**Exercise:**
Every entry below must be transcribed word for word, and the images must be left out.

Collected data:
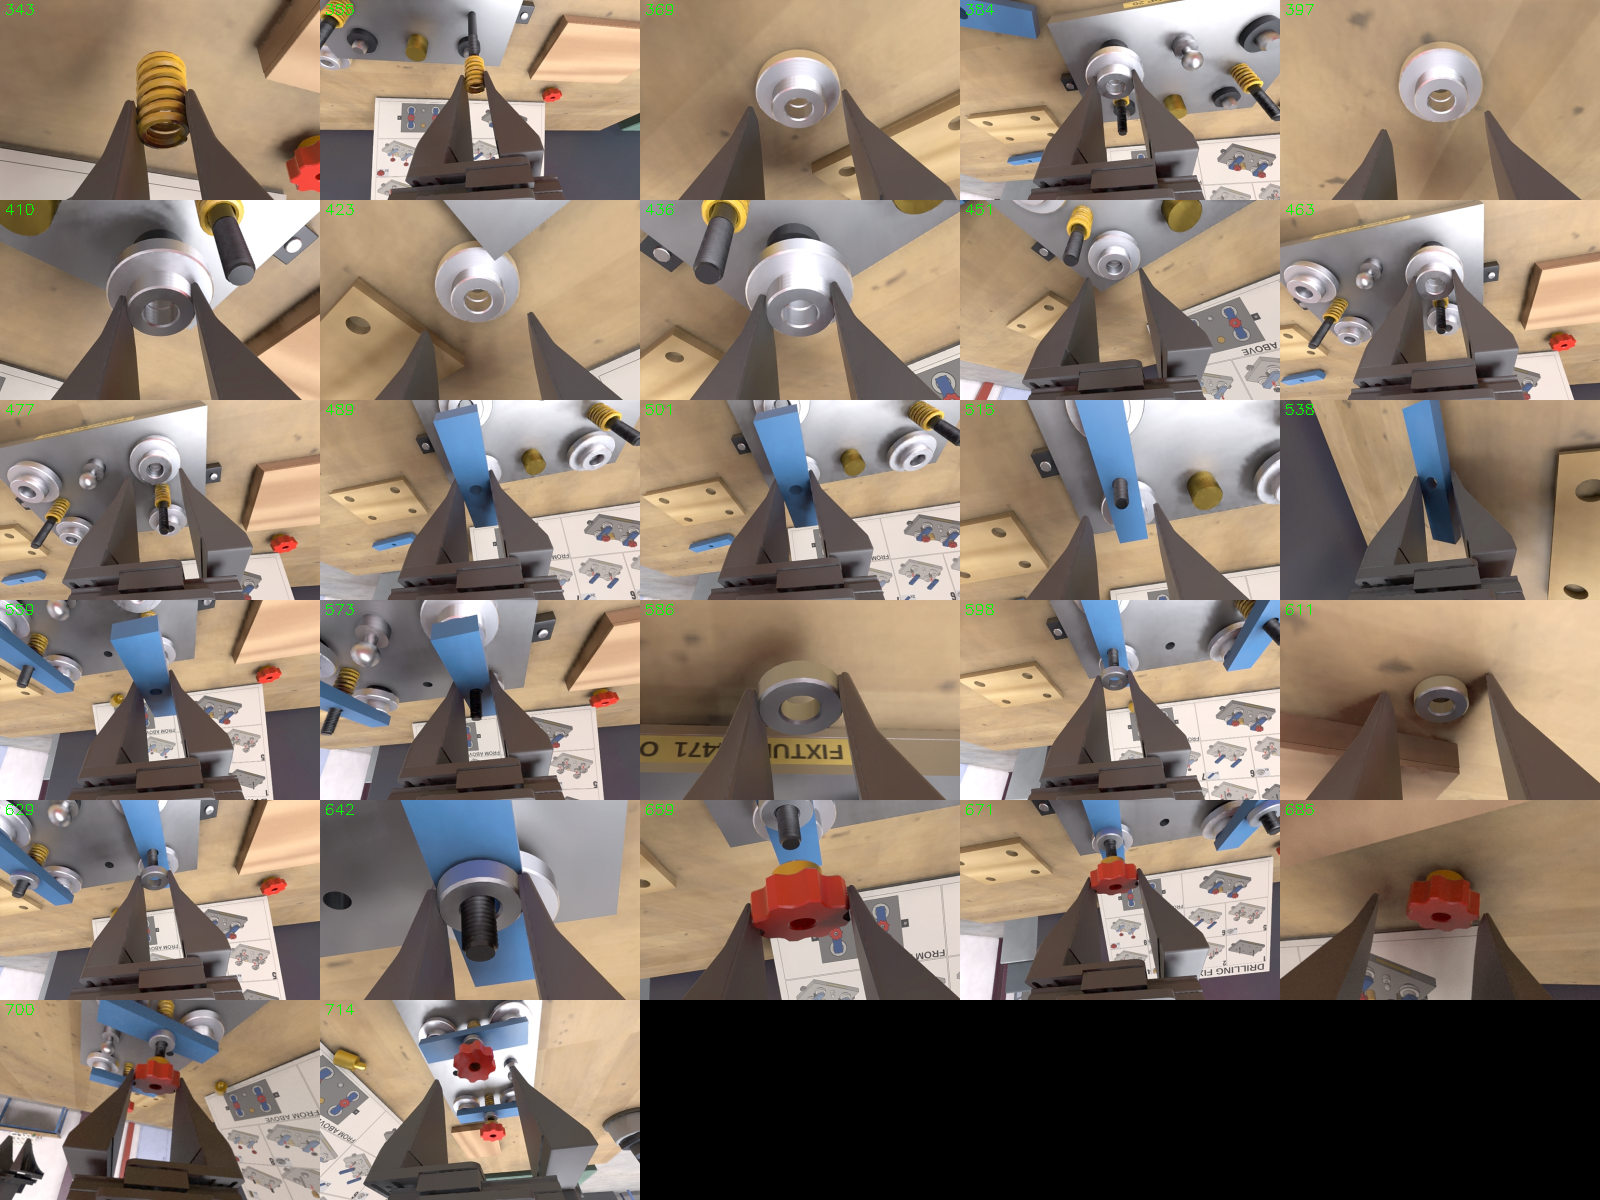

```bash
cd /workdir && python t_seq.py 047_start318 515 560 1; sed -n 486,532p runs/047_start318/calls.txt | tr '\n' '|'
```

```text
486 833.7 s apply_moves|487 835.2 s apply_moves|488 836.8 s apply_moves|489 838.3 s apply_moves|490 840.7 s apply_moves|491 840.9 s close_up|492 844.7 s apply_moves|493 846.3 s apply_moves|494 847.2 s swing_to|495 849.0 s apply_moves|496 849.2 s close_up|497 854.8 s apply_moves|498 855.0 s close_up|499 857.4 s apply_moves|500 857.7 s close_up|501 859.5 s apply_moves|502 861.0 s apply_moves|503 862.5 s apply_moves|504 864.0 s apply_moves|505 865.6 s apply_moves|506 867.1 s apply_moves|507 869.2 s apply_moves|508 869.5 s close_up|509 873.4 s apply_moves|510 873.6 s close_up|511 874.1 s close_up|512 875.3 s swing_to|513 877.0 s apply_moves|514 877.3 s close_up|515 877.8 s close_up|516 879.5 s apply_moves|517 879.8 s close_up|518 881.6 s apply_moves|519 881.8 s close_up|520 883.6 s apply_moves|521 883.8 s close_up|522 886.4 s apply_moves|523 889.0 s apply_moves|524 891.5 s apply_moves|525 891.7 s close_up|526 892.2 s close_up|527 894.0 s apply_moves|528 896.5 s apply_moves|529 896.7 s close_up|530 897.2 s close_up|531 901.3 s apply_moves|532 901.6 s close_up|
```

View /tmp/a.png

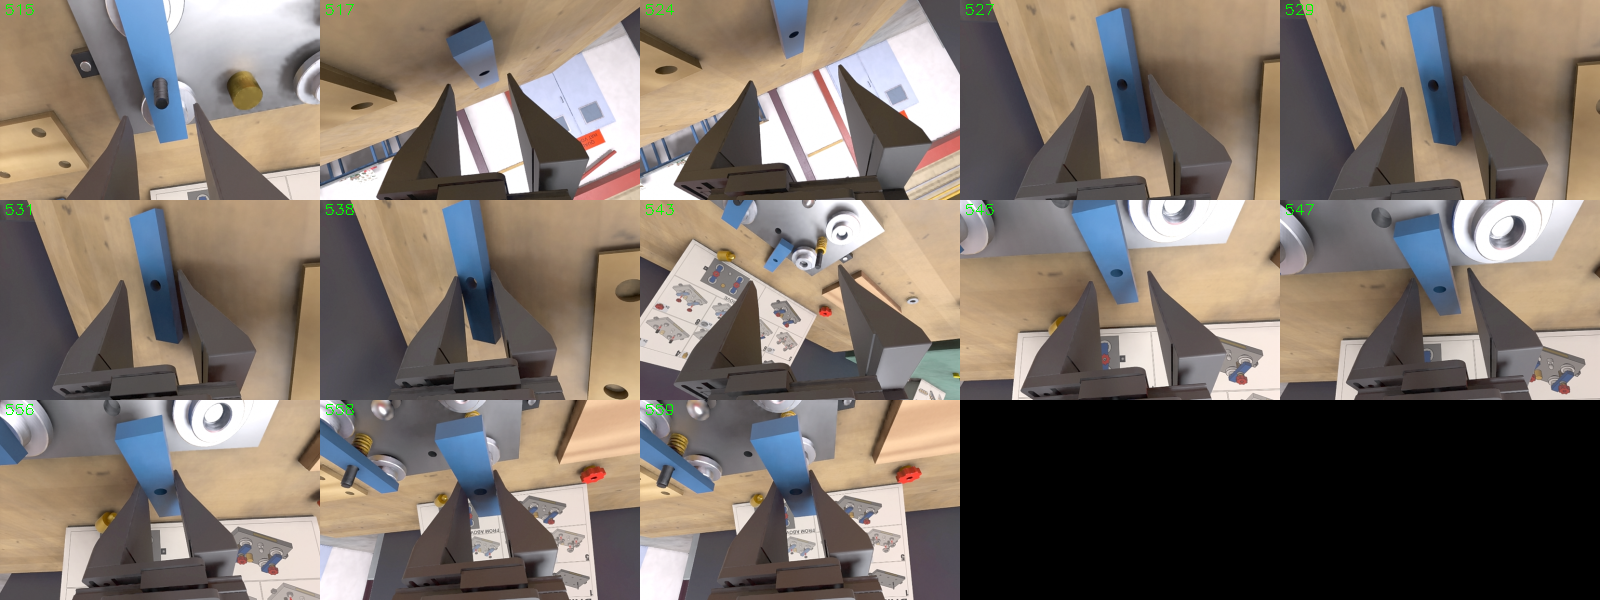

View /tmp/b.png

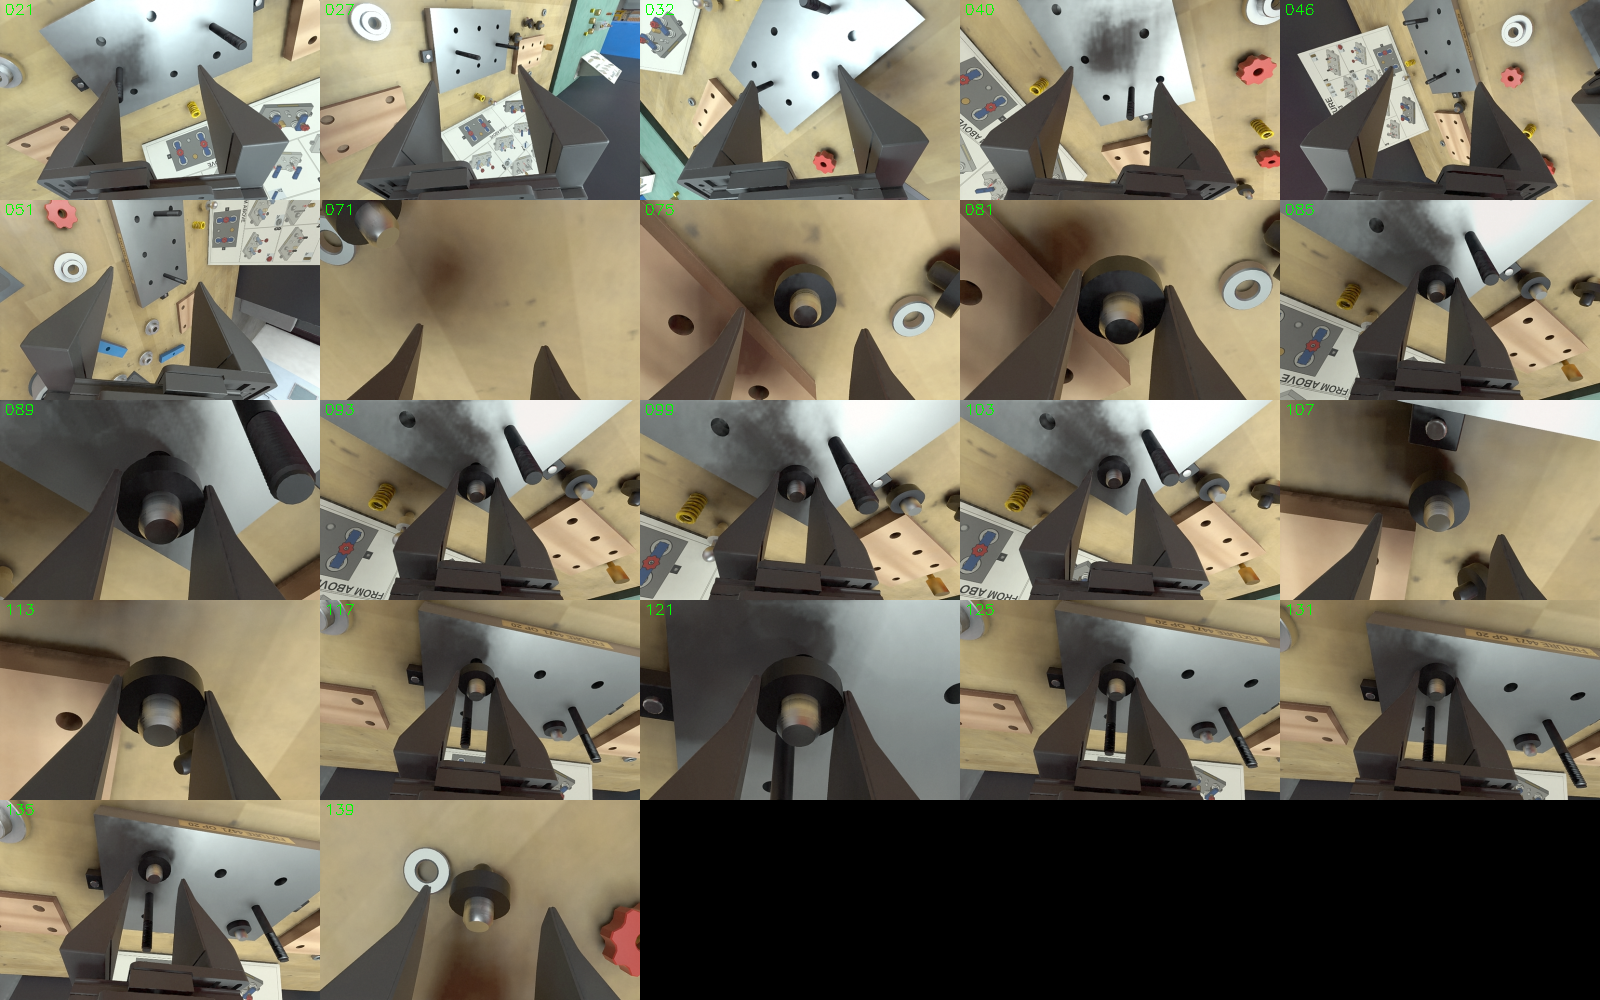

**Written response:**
```bash
cd /workdir && python t_seq.py 047_start318 515 560 1; sed -n 486,532p runs/047_start318/calls.txt | tr '\n' '|'
```

```text
486 833.7 s apply_moves|487 835.2 s apply_moves|488 836.8 s apply_moves|489 838.3 s apply_moves|490 840.7 s apply_moves|491 840.9 s close_up|492 844.7 s apply_moves|493 846.3 s apply_moves|494 847.2 s swing_to|495 849.0 s apply_moves|496 849.2 s close_up|497 854.8 s apply_moves|498 855.0 s close_up|499 857.4 s apply_moves|500 857.7 s close_up|501 859.5 s apply_moves|502 861.0 s apply_moves|503 862.5 s apply_moves|504 864.0 s apply_moves|505 865.6 s apply_moves|506 867.1 s apply_moves|507 869.2 s apply_moves|508 869.5 s close_up|509 873.4 s apply_moves|510 873.6 s close_up|511 874.1 s close_up|512 875.3 s swing_to|513 877.0 s apply_moves|514 877.3 s close_up|515 877.8 s close_up|516 879.5 s apply_moves|517 879.8 s close_up|518 881.6 s apply_moves|519 881.8 s close_up|520 883.6 s apply_moves|521 883.8 s close_up|522 886.4 s apply_moves|523 889.0 s apply_moves|524 891.5 s apply_moves|525 891.7 s close_up|526 892.2 s close_up|527 894.0 s apply_moves|528 896.5 s apply_moves|529 896.7 s close_up|530 897.2 s close_up|531 901.3 s apply_moves|532 901.6 s close_up|
```

View /tmp/a.png


View /tmp/b.png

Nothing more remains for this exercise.